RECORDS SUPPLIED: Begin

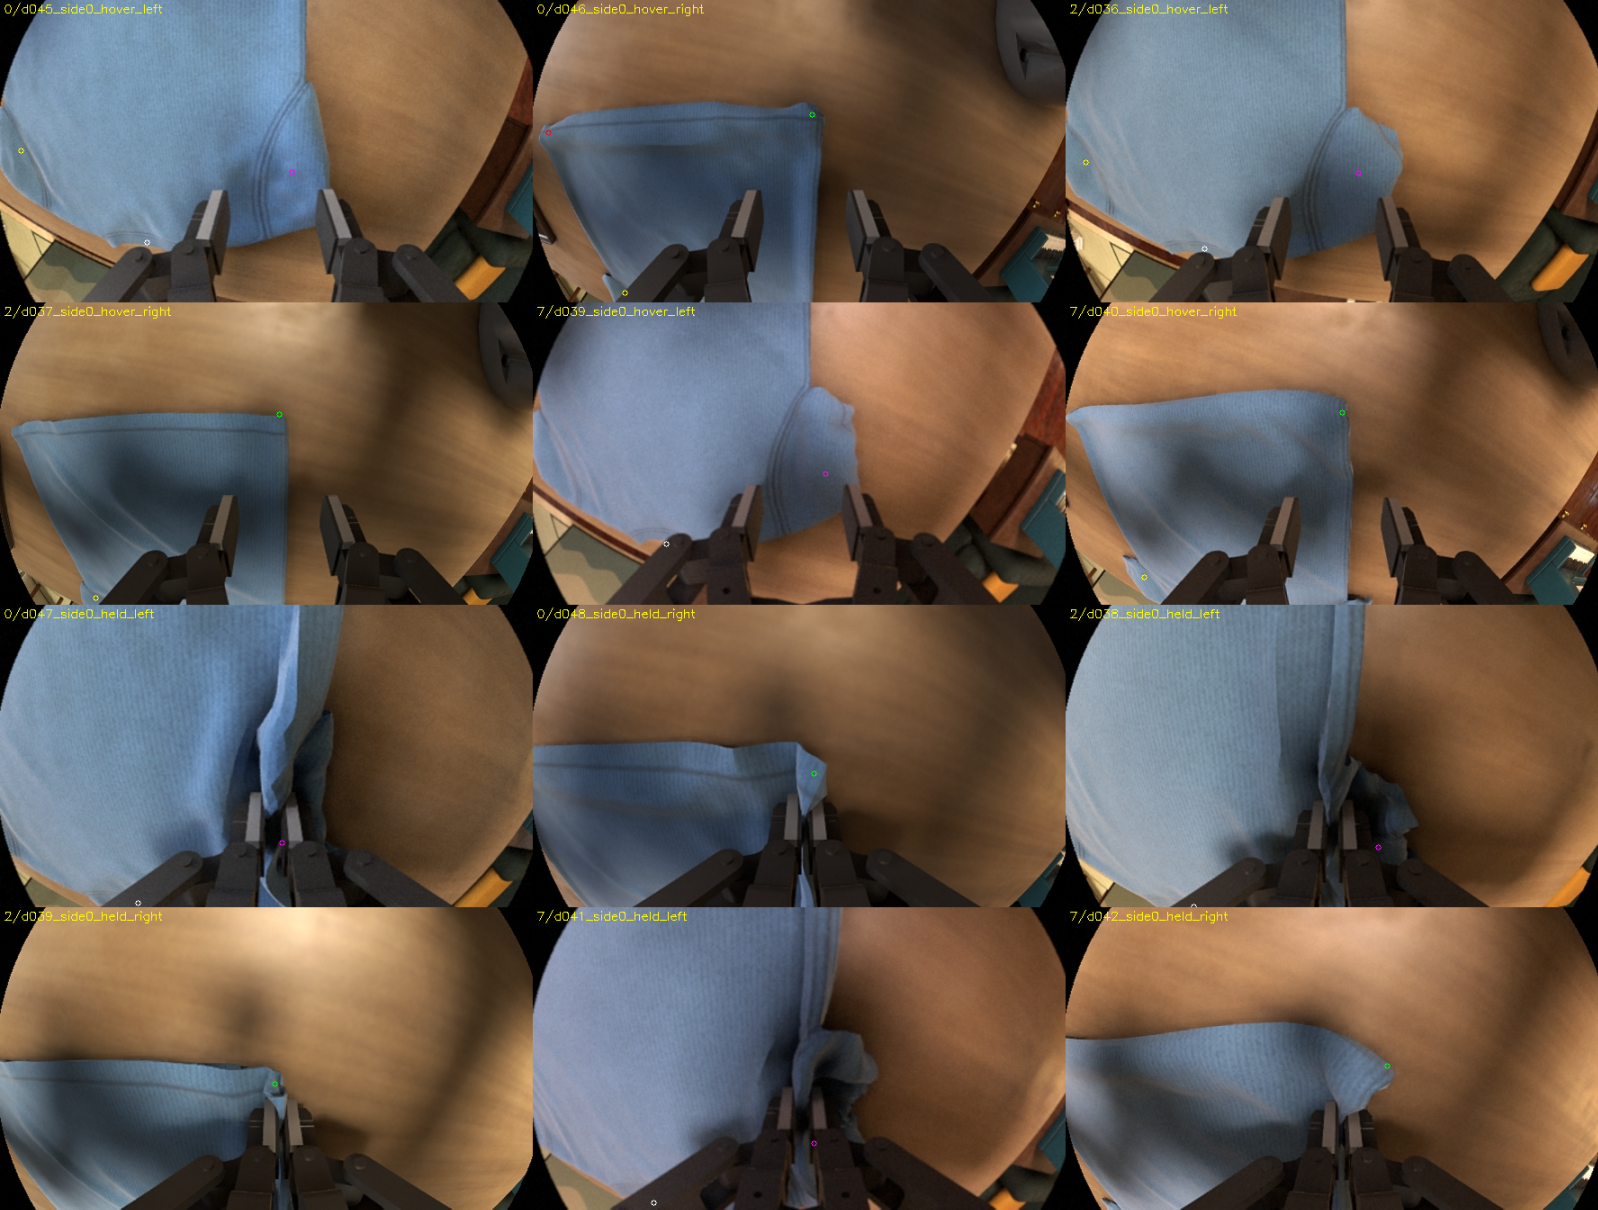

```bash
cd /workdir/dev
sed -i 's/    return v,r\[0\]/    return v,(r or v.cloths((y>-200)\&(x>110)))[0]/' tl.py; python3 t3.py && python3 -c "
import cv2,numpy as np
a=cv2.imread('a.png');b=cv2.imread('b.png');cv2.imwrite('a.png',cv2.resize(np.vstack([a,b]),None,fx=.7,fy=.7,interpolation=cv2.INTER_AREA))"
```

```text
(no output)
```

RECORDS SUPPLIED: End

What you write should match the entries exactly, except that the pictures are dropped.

```bash
cd /workdir/dev
sed -i 's/    return v,r\[0\]/    return v,(r or v.cloths((y>-200)\&(x>110)))[0]/' tl.py; python3 t3.py && python3 -c "
import cv2,numpy as np
a=cv2.imread('a.png');b=cv2.imread('b.png');cv2.imwrite('a.png',cv2.resize(np.vstack([a,b]),None,fx=.7,fy=.7,interpolation=cv2.INTER_AREA))"
```

```text
(no output)
```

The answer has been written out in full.